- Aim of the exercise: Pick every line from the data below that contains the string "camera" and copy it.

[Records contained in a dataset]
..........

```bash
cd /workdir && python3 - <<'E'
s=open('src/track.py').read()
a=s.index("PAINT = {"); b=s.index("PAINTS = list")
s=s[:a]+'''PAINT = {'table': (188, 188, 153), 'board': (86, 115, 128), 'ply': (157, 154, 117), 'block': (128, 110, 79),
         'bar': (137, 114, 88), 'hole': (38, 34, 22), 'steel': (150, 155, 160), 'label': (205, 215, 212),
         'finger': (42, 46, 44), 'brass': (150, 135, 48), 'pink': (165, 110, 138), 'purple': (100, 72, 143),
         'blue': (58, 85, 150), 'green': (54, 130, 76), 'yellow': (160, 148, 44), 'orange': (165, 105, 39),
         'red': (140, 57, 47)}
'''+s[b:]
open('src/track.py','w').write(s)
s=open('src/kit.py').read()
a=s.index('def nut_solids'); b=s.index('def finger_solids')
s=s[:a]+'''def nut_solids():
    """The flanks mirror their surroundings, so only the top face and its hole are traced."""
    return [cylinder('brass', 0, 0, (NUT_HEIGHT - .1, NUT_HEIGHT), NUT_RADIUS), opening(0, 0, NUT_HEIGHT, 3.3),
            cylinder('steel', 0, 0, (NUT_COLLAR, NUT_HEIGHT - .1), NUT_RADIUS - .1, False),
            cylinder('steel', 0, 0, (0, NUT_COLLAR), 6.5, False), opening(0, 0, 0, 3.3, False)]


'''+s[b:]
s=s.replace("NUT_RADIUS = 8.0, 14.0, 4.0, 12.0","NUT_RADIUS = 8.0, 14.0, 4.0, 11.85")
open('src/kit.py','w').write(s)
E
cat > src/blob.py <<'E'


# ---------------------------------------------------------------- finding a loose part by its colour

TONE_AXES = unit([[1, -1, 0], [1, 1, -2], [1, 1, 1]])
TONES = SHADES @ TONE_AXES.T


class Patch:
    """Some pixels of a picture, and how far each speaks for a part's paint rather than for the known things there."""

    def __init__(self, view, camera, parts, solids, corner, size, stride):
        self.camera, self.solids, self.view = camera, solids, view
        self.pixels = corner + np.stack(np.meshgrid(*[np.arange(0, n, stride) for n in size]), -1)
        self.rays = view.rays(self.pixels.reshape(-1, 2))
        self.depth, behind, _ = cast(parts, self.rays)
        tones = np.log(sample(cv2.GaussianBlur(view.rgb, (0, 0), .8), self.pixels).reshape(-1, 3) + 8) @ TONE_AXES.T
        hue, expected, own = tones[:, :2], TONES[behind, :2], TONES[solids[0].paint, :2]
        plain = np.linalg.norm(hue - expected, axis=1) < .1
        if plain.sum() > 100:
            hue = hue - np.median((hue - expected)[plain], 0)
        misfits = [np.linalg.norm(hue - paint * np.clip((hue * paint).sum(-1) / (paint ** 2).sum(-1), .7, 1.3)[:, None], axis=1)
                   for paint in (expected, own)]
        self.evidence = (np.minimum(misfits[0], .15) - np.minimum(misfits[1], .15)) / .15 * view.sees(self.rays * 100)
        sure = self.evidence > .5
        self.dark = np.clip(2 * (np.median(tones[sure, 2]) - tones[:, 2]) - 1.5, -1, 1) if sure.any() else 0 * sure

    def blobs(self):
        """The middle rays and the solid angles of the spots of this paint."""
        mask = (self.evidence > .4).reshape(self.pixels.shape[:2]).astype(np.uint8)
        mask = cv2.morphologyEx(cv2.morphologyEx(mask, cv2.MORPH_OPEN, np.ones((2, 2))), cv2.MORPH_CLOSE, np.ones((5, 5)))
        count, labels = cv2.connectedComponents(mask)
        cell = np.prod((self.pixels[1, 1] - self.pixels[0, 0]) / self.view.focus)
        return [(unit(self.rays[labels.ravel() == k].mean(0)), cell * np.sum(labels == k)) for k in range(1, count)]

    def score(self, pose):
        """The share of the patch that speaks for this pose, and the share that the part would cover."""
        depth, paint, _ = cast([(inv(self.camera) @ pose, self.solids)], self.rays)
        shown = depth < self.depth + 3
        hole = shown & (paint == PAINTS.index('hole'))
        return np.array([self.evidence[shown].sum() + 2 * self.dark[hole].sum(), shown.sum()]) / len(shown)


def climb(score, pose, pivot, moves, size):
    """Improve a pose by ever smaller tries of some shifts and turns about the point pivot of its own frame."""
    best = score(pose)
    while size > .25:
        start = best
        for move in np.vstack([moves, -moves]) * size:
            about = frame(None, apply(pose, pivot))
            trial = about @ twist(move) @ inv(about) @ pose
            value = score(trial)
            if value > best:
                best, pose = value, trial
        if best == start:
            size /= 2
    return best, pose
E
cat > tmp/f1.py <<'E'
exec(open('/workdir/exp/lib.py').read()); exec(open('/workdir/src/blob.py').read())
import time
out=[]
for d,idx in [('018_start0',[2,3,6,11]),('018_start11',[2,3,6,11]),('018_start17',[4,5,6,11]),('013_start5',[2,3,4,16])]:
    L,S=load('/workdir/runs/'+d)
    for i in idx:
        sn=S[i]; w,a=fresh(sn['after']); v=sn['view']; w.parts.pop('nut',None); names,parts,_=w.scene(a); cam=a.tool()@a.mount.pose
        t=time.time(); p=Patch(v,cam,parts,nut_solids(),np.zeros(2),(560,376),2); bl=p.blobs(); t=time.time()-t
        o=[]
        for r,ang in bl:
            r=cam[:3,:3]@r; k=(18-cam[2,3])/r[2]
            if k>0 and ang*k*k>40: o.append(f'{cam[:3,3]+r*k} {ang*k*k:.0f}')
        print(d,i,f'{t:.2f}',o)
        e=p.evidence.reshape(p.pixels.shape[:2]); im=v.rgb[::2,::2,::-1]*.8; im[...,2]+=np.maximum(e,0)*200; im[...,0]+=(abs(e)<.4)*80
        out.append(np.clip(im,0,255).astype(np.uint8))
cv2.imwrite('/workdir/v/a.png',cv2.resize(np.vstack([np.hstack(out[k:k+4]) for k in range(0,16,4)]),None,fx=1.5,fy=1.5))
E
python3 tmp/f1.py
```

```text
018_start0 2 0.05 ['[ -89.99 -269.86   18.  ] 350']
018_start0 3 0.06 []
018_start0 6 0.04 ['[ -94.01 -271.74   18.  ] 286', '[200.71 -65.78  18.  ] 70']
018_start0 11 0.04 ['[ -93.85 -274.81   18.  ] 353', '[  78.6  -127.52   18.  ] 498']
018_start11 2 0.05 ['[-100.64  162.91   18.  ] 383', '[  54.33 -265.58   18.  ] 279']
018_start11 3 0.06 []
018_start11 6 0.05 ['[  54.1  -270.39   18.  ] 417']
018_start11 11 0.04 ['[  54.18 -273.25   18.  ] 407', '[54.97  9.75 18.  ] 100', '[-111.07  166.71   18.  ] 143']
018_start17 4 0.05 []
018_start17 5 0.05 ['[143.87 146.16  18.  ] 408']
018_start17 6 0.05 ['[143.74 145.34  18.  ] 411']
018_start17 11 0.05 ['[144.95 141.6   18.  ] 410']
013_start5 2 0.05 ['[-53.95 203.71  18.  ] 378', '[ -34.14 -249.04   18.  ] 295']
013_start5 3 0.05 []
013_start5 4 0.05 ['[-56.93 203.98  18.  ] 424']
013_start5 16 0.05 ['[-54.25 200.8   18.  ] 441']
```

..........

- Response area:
    def __init__(self, view, camera, parts, solids, corner, size, stride):
        self.camera, self.solids, self.view = camera, solids, view
        depth, paint, _ = cast([(inv(self.camera) @ pose, self.solids)], self.rays)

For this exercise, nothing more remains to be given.